To be blunt, Sir Terry Pratchett’s Discworld series is something that every self-respecting fantasy lover should have on his or her bookshelf. I would say the best way to sum up the series is if you took every fantasy trope from fairy tales to Tolkien, mixed them with lots of self-referential humor, added some British sarcasm and wit, the resulting concoction would be the comedic epic that has sold millions of copies worldwide. It is basically the perfect series.
Discworld tells the story of the titular Discworld, a flat round planet that rests atop four elephants which in turn rest upon the back of the Great A,tuin, a gigantic turtle flying through space. The first book is concerned with the bumbling wizard Rincewind as he accompanies the Disc’s first tourist, Twoflower. Trust me; it’s better than it sounds. From that first book spawned a 39 book series, numerous guide books, stage adaptations, video games, television specials, and even a GURPS module.
The secret to the greatness of the series is that it combines every literary cliché written with great characters, stories, and humor. For example at one point in the book Guards, Guards, the characters know that a million to one shot always works. So in an attempt to slay a rampaging dragon, they decided to make sure that their odds are exactly a million to one which they accomplish by handicapping the archer as many ways as possible. Sadly, it was not quite a million to one. The setting of Discworld runs on the idea that if it is in a story, it exists. For example the series’ vampires are examples of every vampire in fiction and folklore.

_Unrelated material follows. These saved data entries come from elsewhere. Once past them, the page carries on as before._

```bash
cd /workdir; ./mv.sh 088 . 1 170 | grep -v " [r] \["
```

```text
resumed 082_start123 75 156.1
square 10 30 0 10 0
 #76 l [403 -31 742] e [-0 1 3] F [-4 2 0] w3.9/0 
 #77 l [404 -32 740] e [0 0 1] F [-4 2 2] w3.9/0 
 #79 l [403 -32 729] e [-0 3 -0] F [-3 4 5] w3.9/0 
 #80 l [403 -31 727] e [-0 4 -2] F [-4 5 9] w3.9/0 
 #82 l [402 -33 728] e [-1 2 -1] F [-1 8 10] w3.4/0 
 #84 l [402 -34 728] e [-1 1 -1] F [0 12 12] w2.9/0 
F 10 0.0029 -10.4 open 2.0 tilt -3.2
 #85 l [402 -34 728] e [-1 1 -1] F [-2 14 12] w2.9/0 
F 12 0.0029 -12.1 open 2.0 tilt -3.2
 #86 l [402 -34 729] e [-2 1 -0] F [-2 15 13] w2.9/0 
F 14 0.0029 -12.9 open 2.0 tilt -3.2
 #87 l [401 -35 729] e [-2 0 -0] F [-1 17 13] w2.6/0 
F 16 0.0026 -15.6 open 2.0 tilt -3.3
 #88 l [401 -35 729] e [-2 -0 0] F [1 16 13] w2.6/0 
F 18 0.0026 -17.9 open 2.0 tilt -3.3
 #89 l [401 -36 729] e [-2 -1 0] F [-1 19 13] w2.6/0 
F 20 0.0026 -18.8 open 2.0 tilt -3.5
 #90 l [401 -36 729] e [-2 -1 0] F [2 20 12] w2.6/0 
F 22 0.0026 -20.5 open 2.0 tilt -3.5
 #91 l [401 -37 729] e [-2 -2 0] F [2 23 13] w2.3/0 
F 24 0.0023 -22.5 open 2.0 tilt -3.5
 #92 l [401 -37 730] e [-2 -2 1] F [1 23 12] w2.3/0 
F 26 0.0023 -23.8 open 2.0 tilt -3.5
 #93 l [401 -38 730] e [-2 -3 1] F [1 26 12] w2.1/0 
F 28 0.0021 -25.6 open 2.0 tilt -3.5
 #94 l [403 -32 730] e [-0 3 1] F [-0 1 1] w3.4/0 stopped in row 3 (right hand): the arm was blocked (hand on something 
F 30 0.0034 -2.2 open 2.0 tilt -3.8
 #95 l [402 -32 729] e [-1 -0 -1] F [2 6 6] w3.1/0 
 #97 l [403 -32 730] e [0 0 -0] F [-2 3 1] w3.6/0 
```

One of the best aspects of the series is its accessibility to new readers. You can literally pick up any book and start reading. You may have no idea who the characters are, but you can do it. Basically, you do not have to start with the first book, Colour of Magic to understand the rest of the series. Rather, the series is divided into what is best described as story groups. There are currently about eight story groups with various stand-alone novels. The best way to get into the series is to start with the first book in that group. For example, the aforementioned Guards, Guards is the first book about the Ankh-Morpork City Watch, and Colour of Magic is the first book in the Rincewind/Wizards books.
Any discussion of Discworld will unfortunately bring up a sad matter. Sir Terry Pratchett was diagnosed with early onset Alzheimer’s in 2007. As of yet, it has not affected his work and he still manages to write about a novel a year. However, I must admit the latter novels tend to be a bit darker than his earlier, sillier works. He admits that this is due to him maturing as a writer.
I cannot really do the series justice in terms of its creativity and wit. Overall, the series is a must read for any fan of fantasy, as it references just about everything. Not only that, it references a ton of popular culture. The book Soul Music is about when rock and roll first arrives on the Discworld. What follows is an epic series of rock and roll puns and references. In short, if you love fantasy and witty humor definitely pick up this series. You’ll be glad you did.